Ladee- I have been smoking for a long time since i was a teenager. I have quit 3 times. One of those times was when i found out i was pregnant with connor. Then dad got sick and i started back from all the stress. There is no way i could do this caregiving stuff without smoking. I would be the BI%$# from hell. Gotta have my smokes. I know they are terrible for me but I need them right now or i will go insane and i can't do that right now, got too much on my plate. I can't be going to no looney bin. I'm glad that you and marie are getting along these days I know that must help with the stress level for you and her.
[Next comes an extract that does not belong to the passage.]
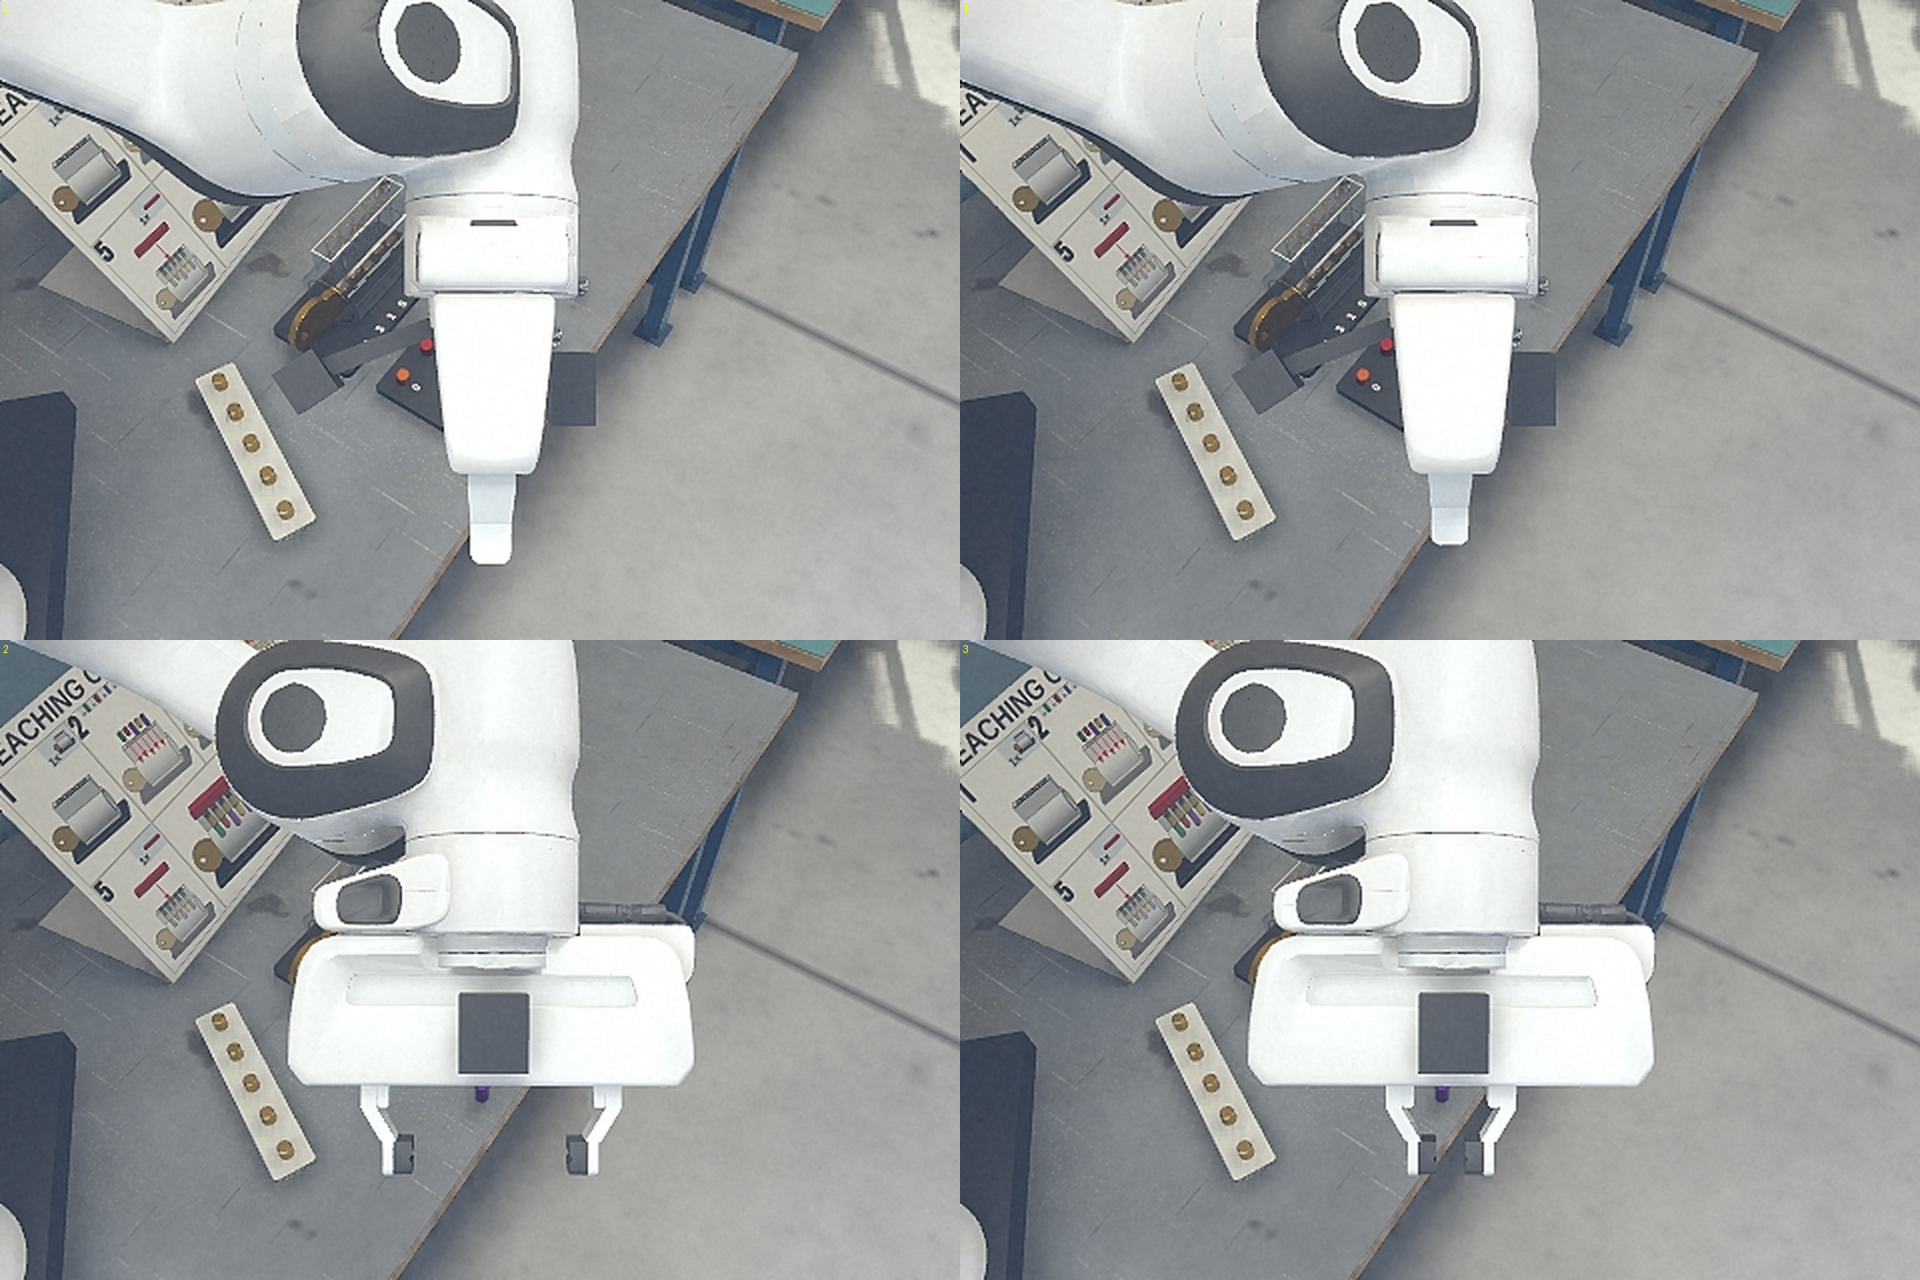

And i am glad that sonny is still smiling these days. He sounds like a sweet man. And meeting Starri and her hubby in a few weeks that sounds exciting. You will have to fill us in on what all ya'll do.
Burned- Love and hugs sweetie. You have your hands full.
Vic- I hope you will be able to find something that will work for your dad and his undies. I wish i could offer more advice on that but i do not know much about it. Thank God dad can still do that for himself. The Mucus is enough for me and his feeding tube.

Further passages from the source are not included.